If the first course of conversation was sobering, dessert was anything but: epidemiologist Elizabeth Pisani, author of The Wisdom of Whores, asked our guests to pair their genitals – marshmallow vulvas, rectums and penises – with those of another guest. To make things more interesting, she asked everyone to consider what pairings they might give freely, such as heterosexual sex, and for which pairings they would ask for payment, such as receptive anal sex.
When some diners attempted to swap genitals, she reprimanded them: “Stop that – you get the genitals you are given, you do not get a choice.”

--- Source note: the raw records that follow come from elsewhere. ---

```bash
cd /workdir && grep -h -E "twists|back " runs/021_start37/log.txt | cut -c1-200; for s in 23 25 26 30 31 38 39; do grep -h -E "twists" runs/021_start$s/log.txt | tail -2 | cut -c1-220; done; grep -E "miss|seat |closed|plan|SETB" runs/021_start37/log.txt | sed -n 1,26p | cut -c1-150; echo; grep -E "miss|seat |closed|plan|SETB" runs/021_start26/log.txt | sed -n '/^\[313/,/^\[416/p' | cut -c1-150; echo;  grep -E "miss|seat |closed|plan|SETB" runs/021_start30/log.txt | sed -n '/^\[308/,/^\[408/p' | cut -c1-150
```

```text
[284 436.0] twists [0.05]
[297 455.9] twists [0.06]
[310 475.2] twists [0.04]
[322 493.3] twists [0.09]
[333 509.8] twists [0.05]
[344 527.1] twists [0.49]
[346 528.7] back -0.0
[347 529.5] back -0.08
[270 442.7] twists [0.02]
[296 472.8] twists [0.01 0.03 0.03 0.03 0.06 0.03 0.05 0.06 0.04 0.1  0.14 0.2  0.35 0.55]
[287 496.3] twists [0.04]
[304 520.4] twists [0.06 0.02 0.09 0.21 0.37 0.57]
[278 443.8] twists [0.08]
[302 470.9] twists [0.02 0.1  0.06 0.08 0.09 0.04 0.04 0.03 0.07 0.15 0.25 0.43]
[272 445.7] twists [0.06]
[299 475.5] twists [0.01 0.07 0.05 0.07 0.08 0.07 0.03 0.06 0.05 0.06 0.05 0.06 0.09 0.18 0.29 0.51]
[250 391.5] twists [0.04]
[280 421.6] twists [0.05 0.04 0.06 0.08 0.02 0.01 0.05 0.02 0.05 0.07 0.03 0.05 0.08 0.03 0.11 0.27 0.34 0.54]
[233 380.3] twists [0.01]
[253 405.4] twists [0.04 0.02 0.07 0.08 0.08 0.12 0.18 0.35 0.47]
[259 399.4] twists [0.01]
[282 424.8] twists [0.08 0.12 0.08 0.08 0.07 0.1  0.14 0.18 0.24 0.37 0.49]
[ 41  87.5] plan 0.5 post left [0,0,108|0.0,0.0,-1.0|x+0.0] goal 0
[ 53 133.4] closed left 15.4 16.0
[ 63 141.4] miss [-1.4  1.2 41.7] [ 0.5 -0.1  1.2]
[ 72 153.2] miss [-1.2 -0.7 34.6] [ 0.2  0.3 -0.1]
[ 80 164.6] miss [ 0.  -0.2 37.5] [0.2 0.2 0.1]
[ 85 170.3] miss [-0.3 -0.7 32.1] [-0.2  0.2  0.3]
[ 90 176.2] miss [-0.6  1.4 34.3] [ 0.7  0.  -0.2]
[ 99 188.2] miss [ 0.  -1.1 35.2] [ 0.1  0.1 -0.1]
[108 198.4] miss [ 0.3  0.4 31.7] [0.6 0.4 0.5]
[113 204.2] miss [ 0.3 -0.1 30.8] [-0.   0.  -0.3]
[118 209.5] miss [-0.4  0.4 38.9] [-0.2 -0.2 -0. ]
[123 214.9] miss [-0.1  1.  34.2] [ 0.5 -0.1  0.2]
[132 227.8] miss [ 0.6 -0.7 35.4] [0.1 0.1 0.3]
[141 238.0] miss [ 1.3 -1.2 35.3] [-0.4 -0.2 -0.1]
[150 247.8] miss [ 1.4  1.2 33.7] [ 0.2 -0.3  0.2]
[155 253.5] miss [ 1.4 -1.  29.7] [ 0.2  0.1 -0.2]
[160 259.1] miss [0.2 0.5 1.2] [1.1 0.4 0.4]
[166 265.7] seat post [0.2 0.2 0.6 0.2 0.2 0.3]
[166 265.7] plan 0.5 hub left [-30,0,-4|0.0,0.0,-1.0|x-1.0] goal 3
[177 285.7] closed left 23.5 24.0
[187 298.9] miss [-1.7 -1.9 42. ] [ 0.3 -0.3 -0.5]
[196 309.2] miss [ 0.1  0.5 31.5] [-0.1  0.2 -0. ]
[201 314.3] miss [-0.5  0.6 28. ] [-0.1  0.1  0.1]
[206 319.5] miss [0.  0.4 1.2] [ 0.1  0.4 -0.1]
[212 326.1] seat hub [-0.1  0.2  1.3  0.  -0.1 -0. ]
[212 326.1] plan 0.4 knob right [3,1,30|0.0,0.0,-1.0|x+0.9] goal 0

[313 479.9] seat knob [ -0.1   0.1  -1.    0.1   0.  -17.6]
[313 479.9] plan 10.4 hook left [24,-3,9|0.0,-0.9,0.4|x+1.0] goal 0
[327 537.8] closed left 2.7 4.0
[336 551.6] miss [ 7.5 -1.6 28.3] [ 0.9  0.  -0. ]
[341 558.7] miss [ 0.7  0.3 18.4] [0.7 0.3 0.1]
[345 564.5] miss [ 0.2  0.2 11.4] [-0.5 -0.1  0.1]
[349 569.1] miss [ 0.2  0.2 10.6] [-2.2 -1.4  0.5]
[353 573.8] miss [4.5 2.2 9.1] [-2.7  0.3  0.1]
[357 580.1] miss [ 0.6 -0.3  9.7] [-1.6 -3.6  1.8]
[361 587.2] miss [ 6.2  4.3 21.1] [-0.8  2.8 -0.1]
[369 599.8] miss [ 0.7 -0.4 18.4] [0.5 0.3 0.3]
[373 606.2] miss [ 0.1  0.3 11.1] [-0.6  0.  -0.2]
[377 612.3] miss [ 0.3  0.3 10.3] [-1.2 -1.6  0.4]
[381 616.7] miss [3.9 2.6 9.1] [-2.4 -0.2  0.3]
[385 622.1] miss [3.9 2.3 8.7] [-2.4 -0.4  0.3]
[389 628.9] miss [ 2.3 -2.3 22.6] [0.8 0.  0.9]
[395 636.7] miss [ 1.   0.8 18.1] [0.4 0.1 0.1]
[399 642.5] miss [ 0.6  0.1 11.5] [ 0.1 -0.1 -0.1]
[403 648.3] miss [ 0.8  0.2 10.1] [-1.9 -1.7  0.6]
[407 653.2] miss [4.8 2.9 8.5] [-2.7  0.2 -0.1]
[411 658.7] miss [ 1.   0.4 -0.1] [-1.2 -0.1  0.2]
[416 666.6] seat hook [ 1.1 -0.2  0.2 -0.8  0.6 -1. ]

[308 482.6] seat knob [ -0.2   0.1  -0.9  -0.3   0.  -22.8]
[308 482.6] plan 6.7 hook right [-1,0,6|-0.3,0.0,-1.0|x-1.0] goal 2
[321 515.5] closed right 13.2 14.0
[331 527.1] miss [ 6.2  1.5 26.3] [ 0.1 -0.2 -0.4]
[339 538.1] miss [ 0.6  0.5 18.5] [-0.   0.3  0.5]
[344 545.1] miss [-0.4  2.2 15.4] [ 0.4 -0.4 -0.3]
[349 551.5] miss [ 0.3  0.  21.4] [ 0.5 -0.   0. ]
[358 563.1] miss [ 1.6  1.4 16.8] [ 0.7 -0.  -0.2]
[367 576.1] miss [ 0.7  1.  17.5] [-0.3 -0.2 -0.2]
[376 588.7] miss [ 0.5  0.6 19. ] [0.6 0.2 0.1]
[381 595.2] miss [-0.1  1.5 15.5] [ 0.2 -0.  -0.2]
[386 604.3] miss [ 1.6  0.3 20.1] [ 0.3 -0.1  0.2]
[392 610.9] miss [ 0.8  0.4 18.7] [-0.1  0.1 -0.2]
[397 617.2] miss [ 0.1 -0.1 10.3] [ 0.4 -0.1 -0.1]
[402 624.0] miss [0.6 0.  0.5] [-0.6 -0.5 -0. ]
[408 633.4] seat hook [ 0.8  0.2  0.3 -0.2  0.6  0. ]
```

Joining her was Catherine Stephens, a professional sex worker with many years’ experience of clients with unusual tastes. As they played with their genitals, our giggling guests had become like a class of giggling schoolchildren. But as soon as Stephens announced that she had slept with over 4,000 men, the building instantly fell quiet.
“It’s not every day that vomit is spoken about as a prelude to a fermented starter, or that someone announces in all seriousness that they’ve had 4,000 sexual partners over dessert, or that you are asked to ‘put your genitals on the table,'” says Wong.
Though we may blush to discuss anything but “vanilla” heterosexual sex, Pisani argues, the full spectrum of sexual behaviour deserves deeper consideration from an empirical point of view, even if couched in fairly colloquial terms.
“It is considered dirty to have sex with a woman who is menstruating, so many men would prefer to have intercourse with her anus, somehow considered less dirty. You figure that one out,” she said.
Pairing challenging speakers with the most unusual food, in the most sublime setting, Guerilla Science aimed to inspire all our guests to reflect a bit more critically on what they think of as dirty and why. What we may subjectively consider dirty may not actually be so in the harsh light of scientific objectivity.
To that end, Pisani left us with this: “Is sex dirty? We only seem to call it dirty if it’s done right.”